Fishback is a well-known critic of Israel, having revealed himself as a Holocaust denier who has expressed support for White supremacist Nick Fuentes. He has attacked U.S. Rep. Randy Fine, calling him and fellow GOP gubernatorial candidate Byron Donalds “do-nothing congressional Republicans.”
“All these two clowns do is write strongly worded letters, go on CNN and Fox News to whine, and then return to their districts pretending they accomplished something,” he wrote in a social media post.
Fishback also criticized Fine, who is Jewish, for his stance on Israel.
Fishback’s MAGA bona fides are also in question, considering he established a domain suggesting he supported Carly Fiorina over Donald Trump in 2016. The domain was FiorinaForAmerica.com.
And his opposition to H-1B visas, used to provide legal status to immigrant workers in specialty industries, is steeped in hypocrisy.

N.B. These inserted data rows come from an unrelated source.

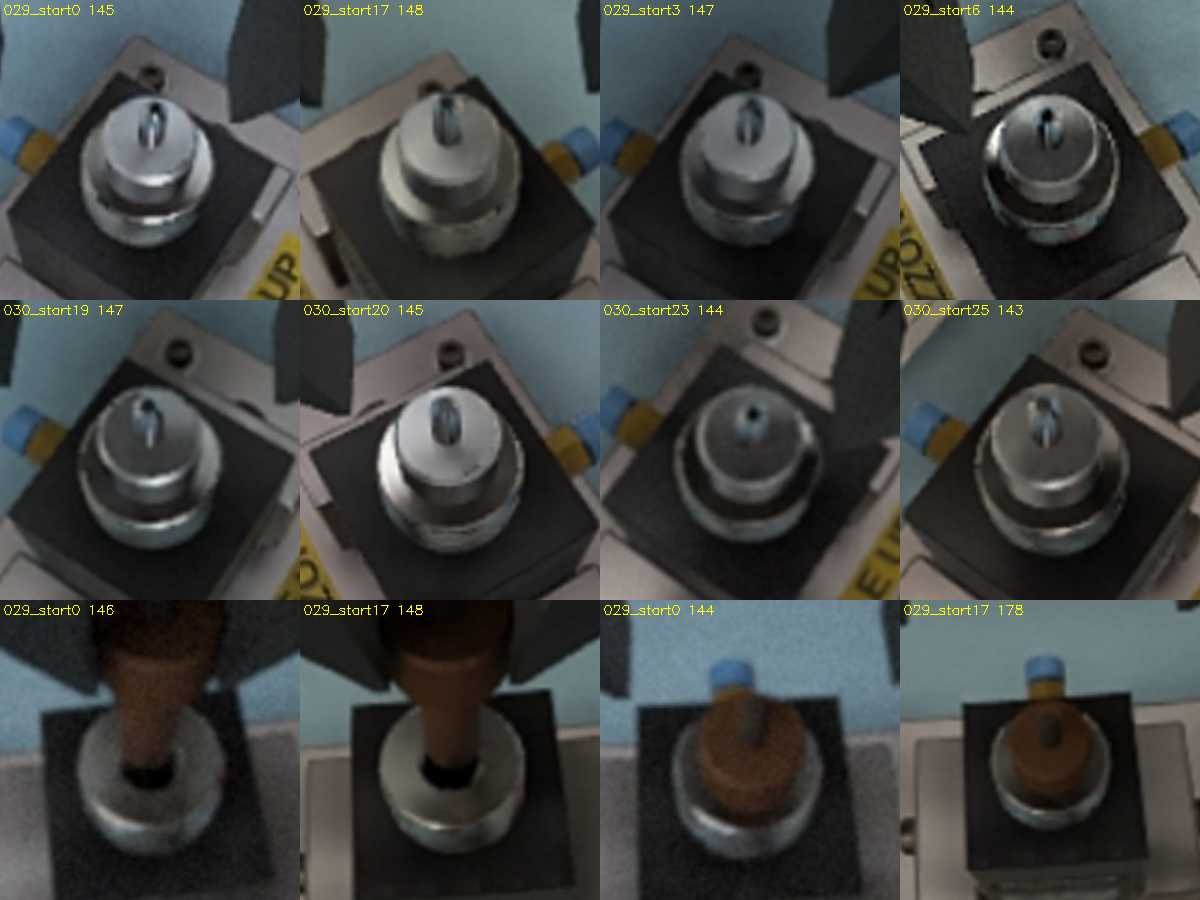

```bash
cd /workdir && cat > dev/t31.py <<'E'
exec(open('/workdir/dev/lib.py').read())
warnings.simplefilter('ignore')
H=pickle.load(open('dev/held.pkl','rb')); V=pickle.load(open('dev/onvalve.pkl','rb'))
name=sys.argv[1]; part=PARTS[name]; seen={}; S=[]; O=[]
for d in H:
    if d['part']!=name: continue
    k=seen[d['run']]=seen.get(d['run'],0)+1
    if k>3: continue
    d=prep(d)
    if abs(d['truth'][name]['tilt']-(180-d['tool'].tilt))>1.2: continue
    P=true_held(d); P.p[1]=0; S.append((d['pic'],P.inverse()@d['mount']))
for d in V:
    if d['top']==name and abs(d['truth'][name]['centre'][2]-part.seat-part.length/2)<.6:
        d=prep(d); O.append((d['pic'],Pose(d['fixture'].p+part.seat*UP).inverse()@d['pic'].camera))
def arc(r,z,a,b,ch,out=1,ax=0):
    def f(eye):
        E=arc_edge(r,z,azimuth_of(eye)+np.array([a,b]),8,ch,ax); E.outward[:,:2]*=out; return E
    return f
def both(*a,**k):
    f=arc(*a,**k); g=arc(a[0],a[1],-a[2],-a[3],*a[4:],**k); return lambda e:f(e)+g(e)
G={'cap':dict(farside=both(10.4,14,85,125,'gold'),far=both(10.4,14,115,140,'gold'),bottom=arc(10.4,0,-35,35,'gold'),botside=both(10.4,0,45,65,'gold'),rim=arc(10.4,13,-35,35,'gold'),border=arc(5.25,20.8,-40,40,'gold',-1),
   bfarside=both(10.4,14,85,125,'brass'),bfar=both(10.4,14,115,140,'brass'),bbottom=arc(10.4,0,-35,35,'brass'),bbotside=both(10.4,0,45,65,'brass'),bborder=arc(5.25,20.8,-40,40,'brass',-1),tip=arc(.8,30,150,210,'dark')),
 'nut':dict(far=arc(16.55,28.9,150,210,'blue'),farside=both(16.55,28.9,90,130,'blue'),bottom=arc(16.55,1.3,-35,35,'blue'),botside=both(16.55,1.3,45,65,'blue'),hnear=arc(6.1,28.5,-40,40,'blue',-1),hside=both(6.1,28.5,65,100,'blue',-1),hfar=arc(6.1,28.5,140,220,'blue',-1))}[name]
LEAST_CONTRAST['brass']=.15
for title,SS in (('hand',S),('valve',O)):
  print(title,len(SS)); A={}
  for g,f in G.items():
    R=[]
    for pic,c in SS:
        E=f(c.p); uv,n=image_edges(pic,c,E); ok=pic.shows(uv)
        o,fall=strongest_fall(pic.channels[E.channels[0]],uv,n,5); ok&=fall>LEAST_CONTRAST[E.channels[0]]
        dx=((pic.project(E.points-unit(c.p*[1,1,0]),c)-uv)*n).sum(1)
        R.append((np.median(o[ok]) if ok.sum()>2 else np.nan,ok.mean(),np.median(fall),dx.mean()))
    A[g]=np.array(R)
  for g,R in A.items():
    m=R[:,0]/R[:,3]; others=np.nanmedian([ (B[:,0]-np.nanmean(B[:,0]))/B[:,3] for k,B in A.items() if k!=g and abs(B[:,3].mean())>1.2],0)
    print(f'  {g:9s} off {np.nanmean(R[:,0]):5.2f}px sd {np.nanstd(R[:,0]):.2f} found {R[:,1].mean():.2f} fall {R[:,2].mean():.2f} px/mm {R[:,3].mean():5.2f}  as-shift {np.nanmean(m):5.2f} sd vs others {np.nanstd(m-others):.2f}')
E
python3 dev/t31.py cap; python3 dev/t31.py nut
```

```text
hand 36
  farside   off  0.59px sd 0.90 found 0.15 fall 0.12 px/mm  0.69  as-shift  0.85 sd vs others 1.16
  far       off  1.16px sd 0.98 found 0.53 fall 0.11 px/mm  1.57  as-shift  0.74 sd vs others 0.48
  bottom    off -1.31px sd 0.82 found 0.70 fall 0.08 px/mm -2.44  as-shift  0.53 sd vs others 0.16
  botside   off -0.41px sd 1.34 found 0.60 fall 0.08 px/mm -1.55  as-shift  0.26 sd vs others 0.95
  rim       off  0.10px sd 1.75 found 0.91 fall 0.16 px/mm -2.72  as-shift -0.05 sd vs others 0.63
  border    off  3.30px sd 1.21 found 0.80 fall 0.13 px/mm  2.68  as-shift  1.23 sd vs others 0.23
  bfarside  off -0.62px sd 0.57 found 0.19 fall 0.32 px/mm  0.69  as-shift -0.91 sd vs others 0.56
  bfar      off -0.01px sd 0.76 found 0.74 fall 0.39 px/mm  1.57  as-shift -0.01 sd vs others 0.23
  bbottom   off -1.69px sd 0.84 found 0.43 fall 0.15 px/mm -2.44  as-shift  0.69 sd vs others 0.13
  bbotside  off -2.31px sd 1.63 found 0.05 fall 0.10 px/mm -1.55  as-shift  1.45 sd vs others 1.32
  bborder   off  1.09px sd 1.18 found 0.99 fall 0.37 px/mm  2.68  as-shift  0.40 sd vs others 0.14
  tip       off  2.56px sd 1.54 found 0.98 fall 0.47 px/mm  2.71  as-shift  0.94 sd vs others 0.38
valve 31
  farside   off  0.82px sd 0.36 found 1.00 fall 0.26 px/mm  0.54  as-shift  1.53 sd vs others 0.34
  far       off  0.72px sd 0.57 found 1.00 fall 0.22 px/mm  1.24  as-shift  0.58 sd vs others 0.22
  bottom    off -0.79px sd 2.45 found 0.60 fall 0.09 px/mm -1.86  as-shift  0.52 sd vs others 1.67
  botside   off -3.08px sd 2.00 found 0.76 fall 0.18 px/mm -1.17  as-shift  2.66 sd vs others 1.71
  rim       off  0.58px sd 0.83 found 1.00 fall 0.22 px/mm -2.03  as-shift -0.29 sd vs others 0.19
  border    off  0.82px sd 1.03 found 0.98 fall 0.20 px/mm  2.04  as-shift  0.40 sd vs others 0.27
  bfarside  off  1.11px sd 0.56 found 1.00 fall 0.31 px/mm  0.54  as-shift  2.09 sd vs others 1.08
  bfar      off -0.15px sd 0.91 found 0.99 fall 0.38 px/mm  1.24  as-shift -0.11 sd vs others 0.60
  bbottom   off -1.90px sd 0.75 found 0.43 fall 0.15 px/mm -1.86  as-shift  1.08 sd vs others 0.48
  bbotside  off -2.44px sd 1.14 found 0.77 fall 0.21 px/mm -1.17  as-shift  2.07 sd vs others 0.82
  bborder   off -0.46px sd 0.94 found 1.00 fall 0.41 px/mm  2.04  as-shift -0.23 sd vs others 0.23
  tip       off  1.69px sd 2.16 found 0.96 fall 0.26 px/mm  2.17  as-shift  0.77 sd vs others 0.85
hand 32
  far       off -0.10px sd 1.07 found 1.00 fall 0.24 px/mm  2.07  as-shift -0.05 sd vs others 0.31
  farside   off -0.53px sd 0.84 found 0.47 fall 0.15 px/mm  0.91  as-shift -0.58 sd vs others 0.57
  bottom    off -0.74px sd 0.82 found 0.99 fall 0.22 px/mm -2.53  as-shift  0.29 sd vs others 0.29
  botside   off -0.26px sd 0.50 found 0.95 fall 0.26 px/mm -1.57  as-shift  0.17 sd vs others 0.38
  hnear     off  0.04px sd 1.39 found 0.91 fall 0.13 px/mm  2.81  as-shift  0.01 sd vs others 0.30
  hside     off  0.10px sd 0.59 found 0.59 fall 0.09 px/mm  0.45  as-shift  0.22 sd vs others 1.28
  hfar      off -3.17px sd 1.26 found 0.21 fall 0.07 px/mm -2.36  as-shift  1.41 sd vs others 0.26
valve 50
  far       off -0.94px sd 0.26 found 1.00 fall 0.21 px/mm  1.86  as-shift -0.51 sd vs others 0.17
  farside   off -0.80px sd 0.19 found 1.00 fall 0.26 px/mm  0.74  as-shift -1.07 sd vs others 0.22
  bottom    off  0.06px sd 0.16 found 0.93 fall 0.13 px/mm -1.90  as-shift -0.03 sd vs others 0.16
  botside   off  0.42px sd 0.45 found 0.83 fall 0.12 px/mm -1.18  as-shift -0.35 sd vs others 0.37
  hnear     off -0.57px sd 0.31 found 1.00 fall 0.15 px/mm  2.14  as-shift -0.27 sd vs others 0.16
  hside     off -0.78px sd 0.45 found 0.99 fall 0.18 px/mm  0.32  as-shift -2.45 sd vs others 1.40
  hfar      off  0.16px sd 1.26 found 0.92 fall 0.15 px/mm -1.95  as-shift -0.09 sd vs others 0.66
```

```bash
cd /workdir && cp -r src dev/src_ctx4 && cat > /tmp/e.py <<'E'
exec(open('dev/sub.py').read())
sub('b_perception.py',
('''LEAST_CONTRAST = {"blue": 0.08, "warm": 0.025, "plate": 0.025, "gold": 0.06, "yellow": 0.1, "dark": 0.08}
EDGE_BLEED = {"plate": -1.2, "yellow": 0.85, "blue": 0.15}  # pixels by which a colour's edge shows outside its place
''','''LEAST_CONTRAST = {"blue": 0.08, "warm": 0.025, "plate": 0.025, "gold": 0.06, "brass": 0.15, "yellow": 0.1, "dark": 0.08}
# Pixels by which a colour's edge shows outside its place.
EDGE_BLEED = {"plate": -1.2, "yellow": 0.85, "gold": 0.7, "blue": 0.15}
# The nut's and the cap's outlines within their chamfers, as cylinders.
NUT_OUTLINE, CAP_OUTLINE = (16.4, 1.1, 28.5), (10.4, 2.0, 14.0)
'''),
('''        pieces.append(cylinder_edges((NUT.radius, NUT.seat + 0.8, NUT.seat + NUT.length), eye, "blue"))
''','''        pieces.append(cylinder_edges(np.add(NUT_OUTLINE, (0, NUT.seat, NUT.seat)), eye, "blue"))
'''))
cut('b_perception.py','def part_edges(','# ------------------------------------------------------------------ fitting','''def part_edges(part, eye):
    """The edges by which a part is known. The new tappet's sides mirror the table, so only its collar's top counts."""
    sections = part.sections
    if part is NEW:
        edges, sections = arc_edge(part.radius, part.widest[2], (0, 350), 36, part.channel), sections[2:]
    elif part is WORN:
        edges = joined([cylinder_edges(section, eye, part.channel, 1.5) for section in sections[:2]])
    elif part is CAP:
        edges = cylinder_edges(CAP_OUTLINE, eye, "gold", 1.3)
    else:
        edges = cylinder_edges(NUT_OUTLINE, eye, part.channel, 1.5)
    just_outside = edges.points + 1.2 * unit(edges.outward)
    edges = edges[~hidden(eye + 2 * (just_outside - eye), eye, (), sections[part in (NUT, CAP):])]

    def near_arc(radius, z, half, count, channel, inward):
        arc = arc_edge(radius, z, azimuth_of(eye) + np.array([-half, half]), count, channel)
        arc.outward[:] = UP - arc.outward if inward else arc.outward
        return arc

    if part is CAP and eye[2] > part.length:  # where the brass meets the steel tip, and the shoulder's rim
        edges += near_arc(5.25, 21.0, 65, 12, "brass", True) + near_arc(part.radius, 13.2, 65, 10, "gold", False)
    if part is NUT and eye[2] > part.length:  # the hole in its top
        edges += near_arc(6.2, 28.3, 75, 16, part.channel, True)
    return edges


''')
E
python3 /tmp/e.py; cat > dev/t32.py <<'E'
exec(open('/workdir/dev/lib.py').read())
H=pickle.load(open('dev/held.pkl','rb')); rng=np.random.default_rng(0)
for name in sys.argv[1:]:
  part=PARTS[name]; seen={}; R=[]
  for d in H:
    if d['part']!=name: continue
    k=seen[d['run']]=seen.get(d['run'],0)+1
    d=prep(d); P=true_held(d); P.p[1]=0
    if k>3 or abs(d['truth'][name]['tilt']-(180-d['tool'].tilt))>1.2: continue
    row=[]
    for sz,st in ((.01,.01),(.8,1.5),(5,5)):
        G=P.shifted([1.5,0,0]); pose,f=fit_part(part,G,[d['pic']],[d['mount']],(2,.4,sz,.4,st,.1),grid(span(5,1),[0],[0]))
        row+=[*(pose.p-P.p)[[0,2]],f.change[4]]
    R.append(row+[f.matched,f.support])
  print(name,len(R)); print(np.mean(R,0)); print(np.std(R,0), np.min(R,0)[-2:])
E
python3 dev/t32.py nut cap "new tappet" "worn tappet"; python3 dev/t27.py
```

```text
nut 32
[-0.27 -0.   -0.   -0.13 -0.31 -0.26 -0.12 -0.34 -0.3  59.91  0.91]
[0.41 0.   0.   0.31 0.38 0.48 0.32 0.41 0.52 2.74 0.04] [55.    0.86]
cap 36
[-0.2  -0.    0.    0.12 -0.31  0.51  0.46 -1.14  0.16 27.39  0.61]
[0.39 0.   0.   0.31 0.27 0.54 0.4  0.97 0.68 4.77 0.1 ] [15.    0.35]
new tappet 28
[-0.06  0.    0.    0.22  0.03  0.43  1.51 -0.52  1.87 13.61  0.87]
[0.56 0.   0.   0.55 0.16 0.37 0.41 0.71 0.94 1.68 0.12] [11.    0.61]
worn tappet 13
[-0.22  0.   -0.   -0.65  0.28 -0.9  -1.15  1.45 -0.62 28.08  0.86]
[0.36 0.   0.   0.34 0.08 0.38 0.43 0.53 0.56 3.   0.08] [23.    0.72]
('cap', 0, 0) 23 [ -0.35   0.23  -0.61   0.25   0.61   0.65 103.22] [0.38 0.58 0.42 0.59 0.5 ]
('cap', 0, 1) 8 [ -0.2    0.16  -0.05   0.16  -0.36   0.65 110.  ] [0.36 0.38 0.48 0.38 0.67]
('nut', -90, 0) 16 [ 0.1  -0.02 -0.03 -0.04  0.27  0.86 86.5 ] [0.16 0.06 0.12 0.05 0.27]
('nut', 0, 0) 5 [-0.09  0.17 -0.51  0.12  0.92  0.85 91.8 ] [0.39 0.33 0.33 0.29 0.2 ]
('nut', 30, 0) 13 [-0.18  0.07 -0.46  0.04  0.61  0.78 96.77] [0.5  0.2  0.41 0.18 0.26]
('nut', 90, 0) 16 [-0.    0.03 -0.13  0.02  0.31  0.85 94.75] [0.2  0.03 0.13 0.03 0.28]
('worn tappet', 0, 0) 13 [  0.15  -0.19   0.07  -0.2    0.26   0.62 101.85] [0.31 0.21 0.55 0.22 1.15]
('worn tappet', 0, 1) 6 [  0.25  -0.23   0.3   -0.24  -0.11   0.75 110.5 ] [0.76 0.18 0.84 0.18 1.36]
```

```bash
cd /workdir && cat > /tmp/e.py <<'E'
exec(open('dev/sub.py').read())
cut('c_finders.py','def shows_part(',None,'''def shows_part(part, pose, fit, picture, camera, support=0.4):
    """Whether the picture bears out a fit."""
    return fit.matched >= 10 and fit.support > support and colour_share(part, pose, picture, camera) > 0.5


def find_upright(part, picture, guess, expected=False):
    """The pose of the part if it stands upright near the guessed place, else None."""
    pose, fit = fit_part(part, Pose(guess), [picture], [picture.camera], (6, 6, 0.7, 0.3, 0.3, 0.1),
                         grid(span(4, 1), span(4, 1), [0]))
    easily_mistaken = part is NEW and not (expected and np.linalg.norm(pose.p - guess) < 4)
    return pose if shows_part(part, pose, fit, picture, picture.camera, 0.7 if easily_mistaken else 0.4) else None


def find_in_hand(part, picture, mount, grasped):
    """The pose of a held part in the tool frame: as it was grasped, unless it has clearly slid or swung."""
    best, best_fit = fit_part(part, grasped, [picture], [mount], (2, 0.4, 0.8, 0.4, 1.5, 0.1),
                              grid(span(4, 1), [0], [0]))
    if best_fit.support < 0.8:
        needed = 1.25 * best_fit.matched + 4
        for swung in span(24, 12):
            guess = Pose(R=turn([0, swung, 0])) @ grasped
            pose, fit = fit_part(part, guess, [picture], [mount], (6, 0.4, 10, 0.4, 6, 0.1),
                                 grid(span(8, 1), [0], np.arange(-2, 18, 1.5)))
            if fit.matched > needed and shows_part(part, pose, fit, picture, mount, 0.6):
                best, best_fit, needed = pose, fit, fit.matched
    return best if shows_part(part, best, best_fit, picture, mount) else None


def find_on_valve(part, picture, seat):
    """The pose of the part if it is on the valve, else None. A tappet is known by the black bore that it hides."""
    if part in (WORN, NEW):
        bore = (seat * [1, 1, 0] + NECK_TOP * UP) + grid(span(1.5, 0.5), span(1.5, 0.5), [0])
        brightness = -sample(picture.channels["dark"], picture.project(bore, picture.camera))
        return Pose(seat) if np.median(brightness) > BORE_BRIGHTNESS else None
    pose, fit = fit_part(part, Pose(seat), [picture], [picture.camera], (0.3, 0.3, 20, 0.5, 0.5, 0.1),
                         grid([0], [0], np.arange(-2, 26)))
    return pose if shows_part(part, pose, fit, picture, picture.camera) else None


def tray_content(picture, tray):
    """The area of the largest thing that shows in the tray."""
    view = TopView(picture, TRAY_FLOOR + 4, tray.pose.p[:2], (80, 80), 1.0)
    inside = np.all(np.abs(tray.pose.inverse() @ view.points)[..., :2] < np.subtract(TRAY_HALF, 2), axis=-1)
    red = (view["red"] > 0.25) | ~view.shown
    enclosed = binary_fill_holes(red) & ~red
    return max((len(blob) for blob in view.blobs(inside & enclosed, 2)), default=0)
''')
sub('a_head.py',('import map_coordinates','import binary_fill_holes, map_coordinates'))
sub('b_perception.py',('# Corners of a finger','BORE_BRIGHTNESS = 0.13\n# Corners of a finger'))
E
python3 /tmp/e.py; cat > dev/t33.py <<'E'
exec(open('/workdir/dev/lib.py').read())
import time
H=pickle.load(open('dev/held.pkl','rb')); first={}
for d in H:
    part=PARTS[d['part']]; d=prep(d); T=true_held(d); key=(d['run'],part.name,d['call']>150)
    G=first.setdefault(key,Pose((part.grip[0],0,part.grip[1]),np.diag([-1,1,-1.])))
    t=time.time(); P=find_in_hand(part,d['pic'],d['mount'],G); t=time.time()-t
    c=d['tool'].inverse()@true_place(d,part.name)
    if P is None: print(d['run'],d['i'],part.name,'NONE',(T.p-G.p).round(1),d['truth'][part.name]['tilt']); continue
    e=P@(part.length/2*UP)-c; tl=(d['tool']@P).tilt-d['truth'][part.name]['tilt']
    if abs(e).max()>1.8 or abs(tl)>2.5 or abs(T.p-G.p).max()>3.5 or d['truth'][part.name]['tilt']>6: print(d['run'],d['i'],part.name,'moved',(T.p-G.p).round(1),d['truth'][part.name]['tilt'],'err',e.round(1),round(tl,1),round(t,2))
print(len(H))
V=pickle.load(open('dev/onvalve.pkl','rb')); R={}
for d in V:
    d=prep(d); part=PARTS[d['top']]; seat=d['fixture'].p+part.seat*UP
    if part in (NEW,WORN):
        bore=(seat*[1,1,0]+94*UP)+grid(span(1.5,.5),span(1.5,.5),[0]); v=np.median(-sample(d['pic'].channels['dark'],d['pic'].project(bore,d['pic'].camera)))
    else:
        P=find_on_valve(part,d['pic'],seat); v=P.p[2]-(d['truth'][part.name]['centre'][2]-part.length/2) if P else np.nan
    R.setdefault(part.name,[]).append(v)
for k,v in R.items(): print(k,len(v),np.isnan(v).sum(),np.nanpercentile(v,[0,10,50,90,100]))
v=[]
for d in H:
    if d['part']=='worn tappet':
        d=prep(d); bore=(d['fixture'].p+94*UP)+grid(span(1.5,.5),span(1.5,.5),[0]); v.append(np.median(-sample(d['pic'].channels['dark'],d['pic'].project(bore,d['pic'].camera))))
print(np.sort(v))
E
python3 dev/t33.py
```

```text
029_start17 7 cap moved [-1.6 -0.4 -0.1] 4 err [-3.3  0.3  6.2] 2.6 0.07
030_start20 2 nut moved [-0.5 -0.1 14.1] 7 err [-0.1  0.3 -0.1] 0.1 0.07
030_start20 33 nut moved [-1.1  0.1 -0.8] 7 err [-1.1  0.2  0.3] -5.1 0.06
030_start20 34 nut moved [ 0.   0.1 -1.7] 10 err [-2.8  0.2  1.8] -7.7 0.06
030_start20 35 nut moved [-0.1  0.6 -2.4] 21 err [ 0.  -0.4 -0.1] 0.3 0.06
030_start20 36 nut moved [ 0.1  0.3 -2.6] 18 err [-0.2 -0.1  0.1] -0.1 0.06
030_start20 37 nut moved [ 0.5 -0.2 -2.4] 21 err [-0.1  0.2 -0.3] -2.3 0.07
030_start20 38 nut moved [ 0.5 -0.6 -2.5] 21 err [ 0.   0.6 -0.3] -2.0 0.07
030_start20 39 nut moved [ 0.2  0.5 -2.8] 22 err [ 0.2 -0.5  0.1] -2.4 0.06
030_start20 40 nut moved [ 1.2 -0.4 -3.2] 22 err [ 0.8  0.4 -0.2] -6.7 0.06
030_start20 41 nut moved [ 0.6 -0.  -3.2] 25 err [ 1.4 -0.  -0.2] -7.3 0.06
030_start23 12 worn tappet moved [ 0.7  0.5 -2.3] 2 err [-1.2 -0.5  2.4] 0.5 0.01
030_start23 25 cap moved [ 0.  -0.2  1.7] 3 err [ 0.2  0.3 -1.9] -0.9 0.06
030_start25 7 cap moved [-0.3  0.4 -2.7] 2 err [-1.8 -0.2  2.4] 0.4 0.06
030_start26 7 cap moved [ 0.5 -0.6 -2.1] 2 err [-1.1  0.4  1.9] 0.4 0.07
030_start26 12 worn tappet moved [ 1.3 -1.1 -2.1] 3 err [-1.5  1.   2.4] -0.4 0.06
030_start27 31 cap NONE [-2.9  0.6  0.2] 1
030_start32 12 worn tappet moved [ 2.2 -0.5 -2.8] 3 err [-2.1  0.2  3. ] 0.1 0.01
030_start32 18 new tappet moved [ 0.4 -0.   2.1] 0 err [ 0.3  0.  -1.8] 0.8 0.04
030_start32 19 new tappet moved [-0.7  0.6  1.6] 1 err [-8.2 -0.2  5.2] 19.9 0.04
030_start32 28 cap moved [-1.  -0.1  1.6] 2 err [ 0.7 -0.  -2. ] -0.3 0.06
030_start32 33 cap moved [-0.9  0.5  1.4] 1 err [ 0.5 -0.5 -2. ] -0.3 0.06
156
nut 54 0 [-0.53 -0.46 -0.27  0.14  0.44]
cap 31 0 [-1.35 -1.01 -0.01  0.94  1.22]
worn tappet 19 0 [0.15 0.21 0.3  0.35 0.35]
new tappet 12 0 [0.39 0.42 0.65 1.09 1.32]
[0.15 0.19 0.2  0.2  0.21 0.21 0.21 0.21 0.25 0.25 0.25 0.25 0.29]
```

Less than one year ago, he agreed with former GOP presidential candidate Vivek Ramaswamy’s comments that companies choose not to hire Americans because they celebrate “the prom queen over the math olympiad.” Fishback responded, “he’s right.”
And after Fishback’s Incubate Debate was acquired last year by the Bill of Rights Institute, which is controlled and funded by the conservative Koch family, Fishback parted ways with Bill of Rights and called the group “a total con job,” saying he had “dodged a bullet.”
Fishback has also made comments on social media that could discourage support among Black, Hispanic and women voters. He once wrote that George Floyd died of a fentanyl overdose and praised Trump for “bombing cartel boats in the Caribbean.” In another, he wrote that “we must completely reject modern-day feminism in our schools,” and he once said that encouraging young girls to consider careers other than being a stay-at-home parent constituted a “cancerous, slanderous ideology.”
Any of Fishback’s issues taken individually are troubling for a candidate. Still, taken as a whole, the allegations against him, paired with his own social media commentary, paint a picture of a candidate facing too many lines of attack to count, making a lane for him in a GOP Primary not just difficult but nonexistent. That’s especially true considering the uphill climb any Republican will have in this Primary against Donalds, who has firmly rooted himself as the front-runner through both cash — he’s raised well over $30 million so far, millions more than any opposition — and endorsements, including from President Trump.